Work: I really dig my new job. In all of the jobs that I've held since graduating from college, this is the only one that seems to fit me well. When I was young, my parents always told me that when I grew up I would be able to do interesting work that I enjoyed. For a long time I thought that it was a myth, and that very few people actually got to do what they really liked to do and get paid for it. I feel like I have a decent grasp on some key elements of my personality now, like: what I enjoy doing, what I want to do, how I work best, with what types of people I work best, how I respond and react to different environments, how I learn, and where I want to go in the future. This in addition with my ability to read people fairly quickly upon meeting them has done me well, me thinks. Hopefully this job will continue to be as wonderful as it seems now in the beginning. I have a feeling about the place and the people, a good feeling. I also dig that we get to do lots of super secret stuff. Open source is cool, and I totally dig it, but there is something delicious about a super secret....
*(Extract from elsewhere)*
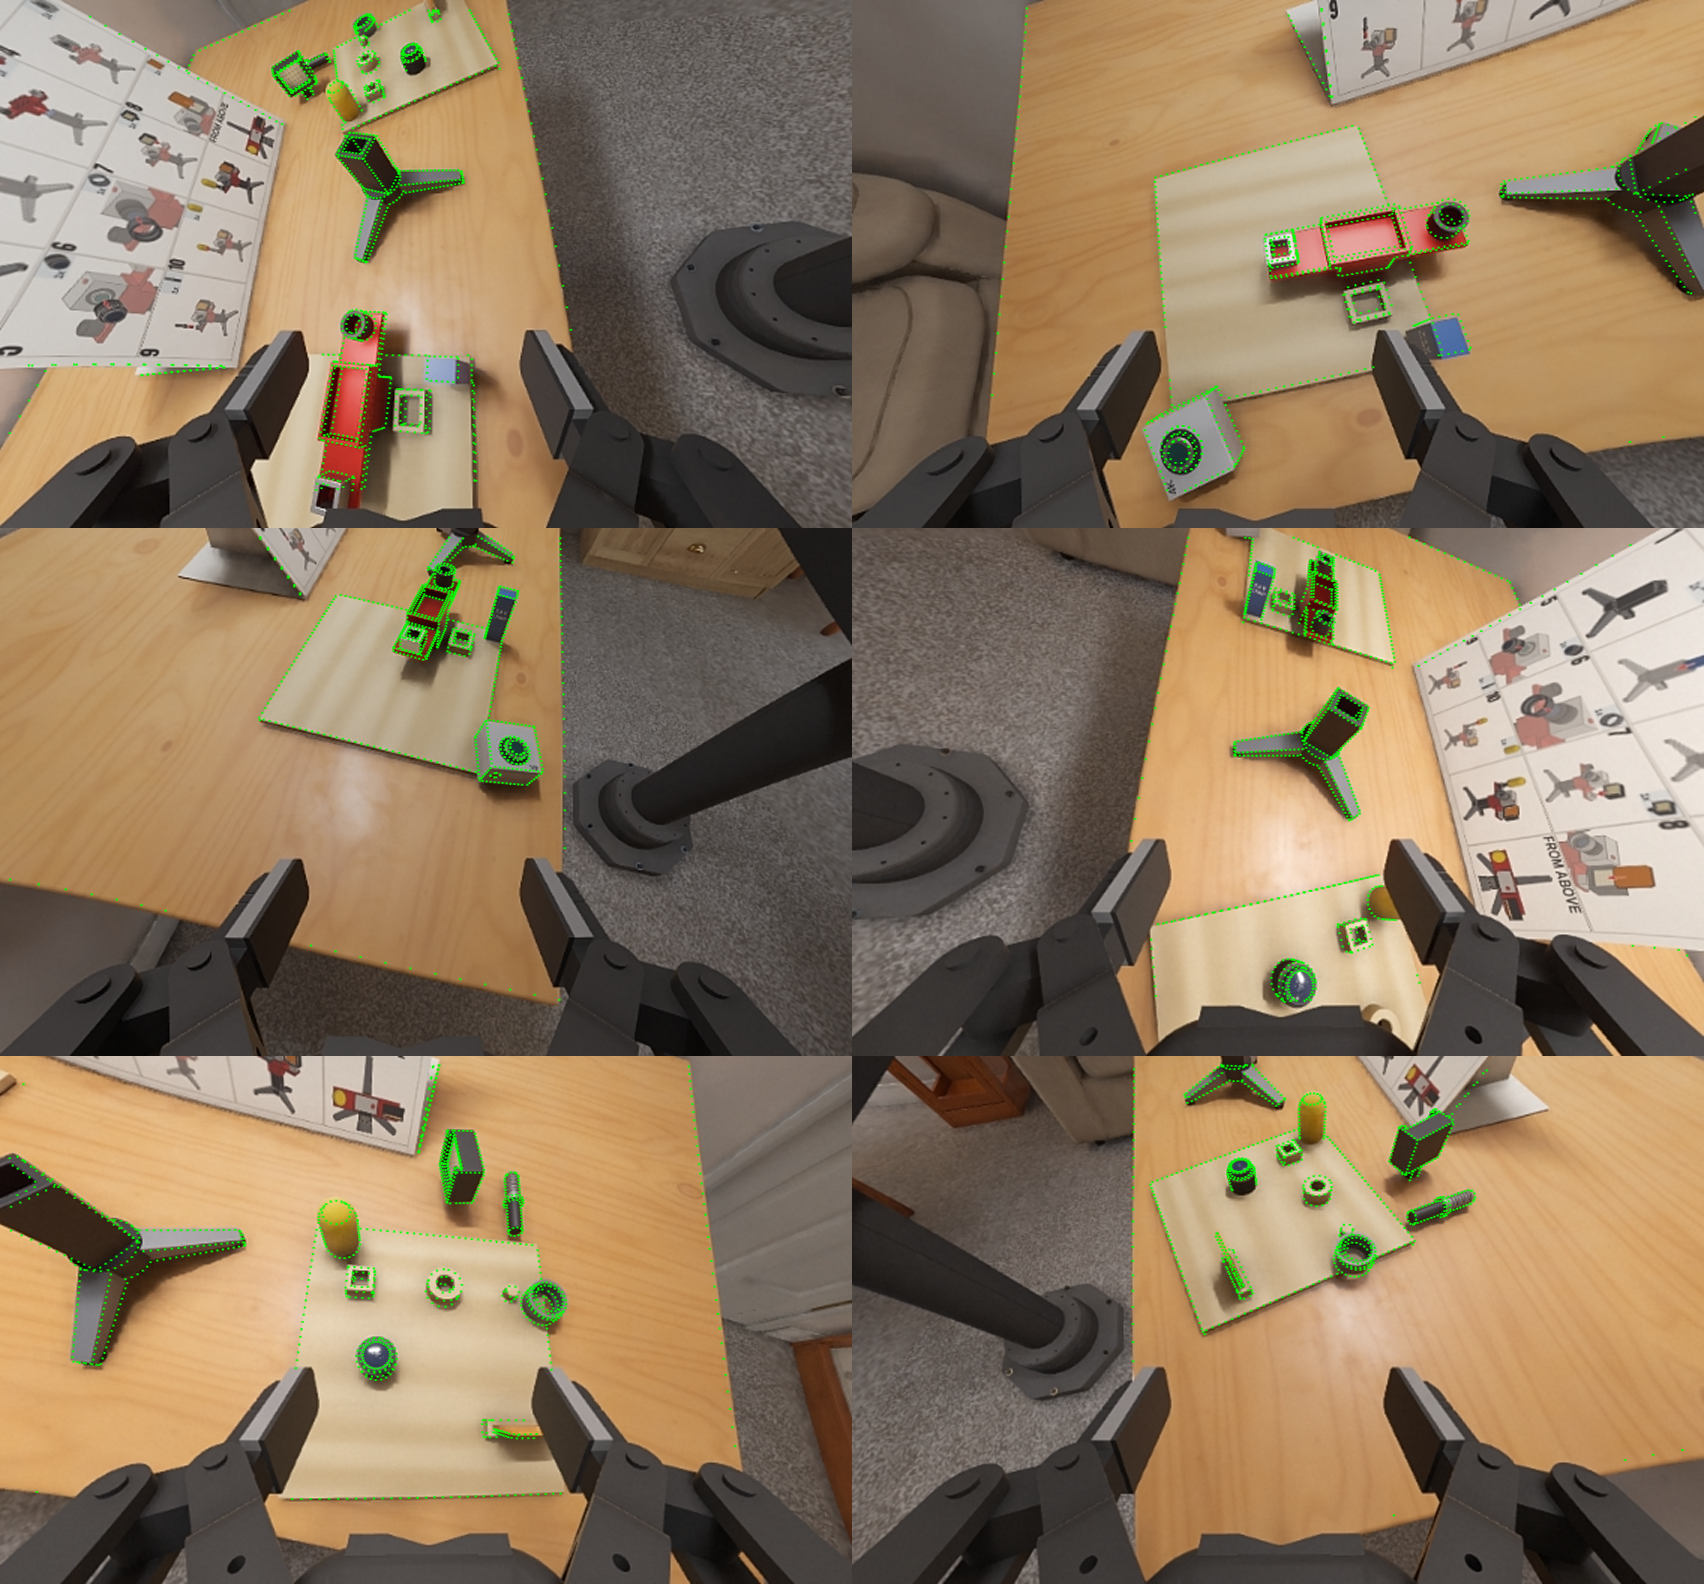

Life: Life, ahh. I guess I now have a work and a life. On the organic veggie front: I've had to put my box (Bay Area Organic Express) on hold, as I now take the 14 Mission to work, and do not drive. This means that I can no longer haul a box of fruits and veggies home with me on Fridays. On one hand, taking the bus is better for the environment, and certainly cheaper than a monthly parking pass at Linuxcare, however, now I must drive to the grocery store more often, which may just about cancel out all that public transit taking goodness. I guess it's a wash, and now I never have to deal with kale on a bi-weekly basis.

My room has received a good dusting which means that 1) I'll be sneezing for a day or so, and 2) looks like I'm in for some good personal growth over the next month or two. Go figure. The dust is making me thirsty.

The Bay Linux Chix meeting on Tuesday was great. The group talked about all kinds of things. The meeting started while Stephane was reading my cards, and toward the end Lile's cat killed a bird which was taken to the river to be buried. In the middle was good conversation about many topics, including open source and linux.

Guess I've been sleeping or something, cause I didn't even notice until today that Adam made it to Advogato.

It's good to see David Mandala has arrived here at Advogato. I can't wait to read his diary entries.

org charts: for a company that does open source professional services, specializing in integration and support. Take groups of about 4-6 employees. The group will have a focus, like the Mac integration experts, or the Alpha people, etc. Each group will have a technical lead. The group will be responsible for a project from beginning to end. Meaning that the group will evaluate the business need for integration of open source into the current environment, architect possible solutions, implement the appropriate solution, and support that through the contract. Employees who wish to apprentice themselves to group with another focus, would first transfer their knowledge to a more junior member of their own team. Then, after they switch groups, they may act as a consultant for their former group. I see maybe 4 - 5 of these groups all having a manager type work with them to track projects, and employee well-being, budgets, etc. Any given job could require one or more groups to work on it. This is, of course, a very loose sketch.